Consider the facts. Mr. Aquino, at the start of his administration, had been incessantly bad-mouthing Corona, and even broke tradition by refusing to have the Chief Justice swear him into office.

But he went ballistic and launched a media and political blitzkrieg to remove him as chief justice only after the Court issued its decision Nov. 22 requiring the Cojuangcos not only to turn over the Hacienda to their farmer-workers, but to give them the P1.3 billion the clan’s companies had pocketed selling tracts of the estate to various entities.

There is a more recent telling sequence of events. Just three weeks after the Court’s decision on Hacienda Luisita, 188 congressmen in a matter of three hours signed the move to impeach Corona, on Dec. 12. The calculation that Corona will resign because of the media blitz—as Aquino was successful in pressuring Ombudsman Merceditas Gutierrez into resigning—cleared the way for the clan’s move a few days later, on Dec. 15.

On that day, while the nation’s attention was riveted to front-paged allegations against Corona, the Cojuangcos—not a single newspaper reported this—filed a "motion for clarification and reconsideration" with the Supreme Court.

Its petition to the Court: Instead of paying the Cojuangcos for the Hacienda based on the land’s 1989 valuation, as the Supreme Court decision ordered, the clan should be paid based on the lands’ 2006 market price. That’s 17 years later, after President Arroyo’s Subic-Clark-Tarlac Expressway connected the hacienda to the main highway, and after the economic growth under her regime made it profitable for the Cojuangcos to build an industrial park, posh residential subdivisions, and malls in the hacienda. Land prices in the hacienda therefore rocketed by 2006.

Under the 1989 valuation, which the Cojuangcos used for their sham land reform, the hacienda’s lands were valued at P40,000 per hectare. The Supreme Court simply adopted this valuation, and the "just compensation" for the Cojuangcos would therefore be P196 million.

But if the Supreme Court amends its decision and order that the 2006 market value be adopted, the lands would be valued at P1 million per hectare. This would mean that the clan would be paid P5 billion—quite enough for the clan to walk away from the hacienda with its bloody, killing sugar-cane fields.

The Cojuangcos planned for this eventuality many months ago. Barely two months in office, in August 2010, Mr. Aquino appointed to the Court a relatively obscure legal academic, Ma. Lourdes Sereno. It shocked the legal community since she was just 50 years old, making her the youngest Supreme Court justice ever—an adolescent for that kind of job. After all, the country had a galaxy of legal supernovae, who had spent decades practicing and studying law, much more qualified to be in the Court than Sereno. But other than being Mr. Aquino’s Ateneo college buddy, Sereno’s specialization was crucial for the Cojuangcos’ requirements: commercial law and arbitration.

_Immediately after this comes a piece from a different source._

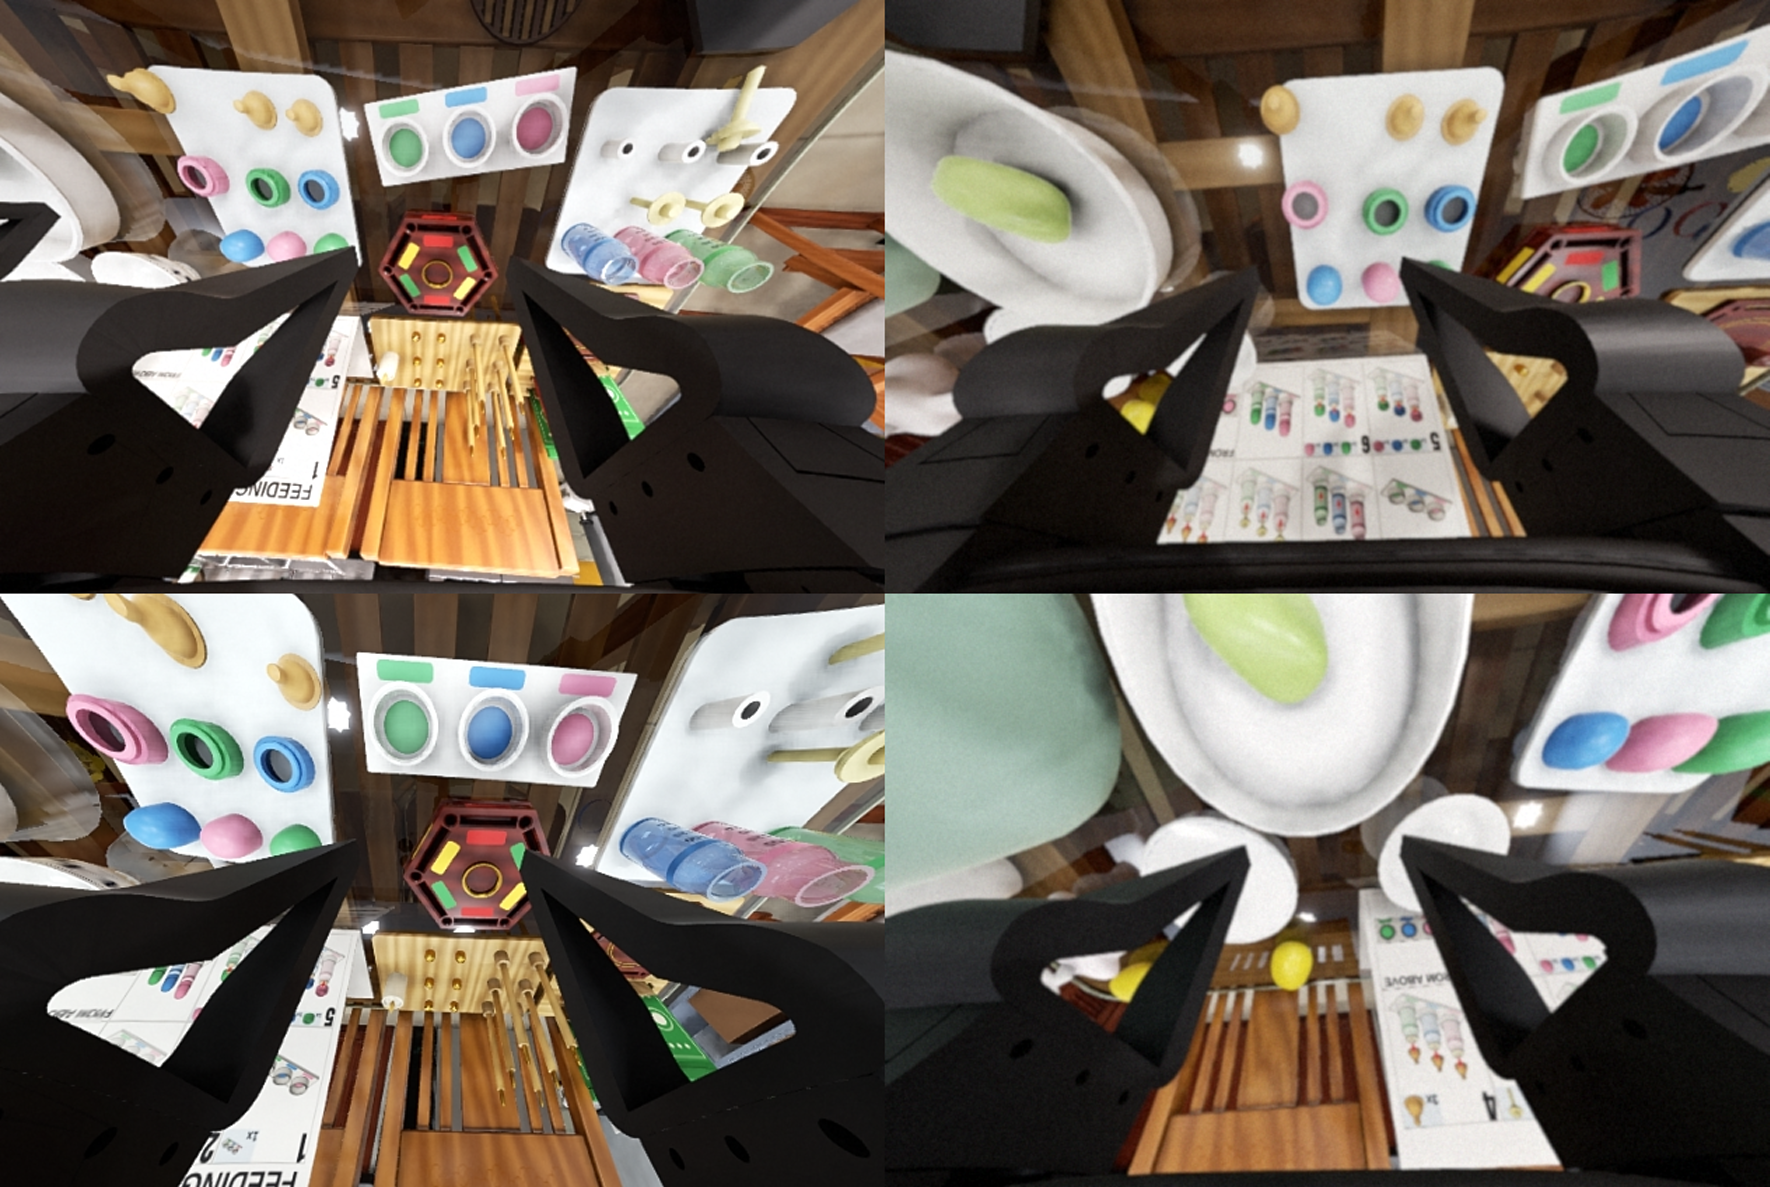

Read justice Sereno’s "concurring and dissenting opinion" on the Hacienda Luisita decision—and you’ll immediately understand why Mr. Aquino appointed her to the Supreme Court.

Sereno’s "opinion" is practically the Cojuangcos’ legal brief. At 19,000 words nearly as long as the Supreme Court judgment itself, it belabored one major point: That government must pay the Cojuangcos using its 2006 market price: P5 billion.

No wonder Presidential Spokesperson Edwin Lacierda gushed over her, saying that "the chief justice (to replace Corona) that Aquino is looking for is someone of (sic) the likes of Maylou Sereno."

The plan is out of the bag. When Corona is kicked out, and with Aquino’s power over Congress and the press quite amply demonstrated, a submissive Court would adopt Sereno’s "dissenting opinion"—for a P5-billion windfall for the Cojuangco clan. This "historic" impeachment trial is really all about money, for Mr. Aquino’s kinsmen.

Aquino of course could easily prove this thesis ridiculous by categorically declaring now that his clan will follow to the letter the Nov. 22 Supreme Court decision, and withdraw its motion asking for an atrociously high payment for the Hacienda.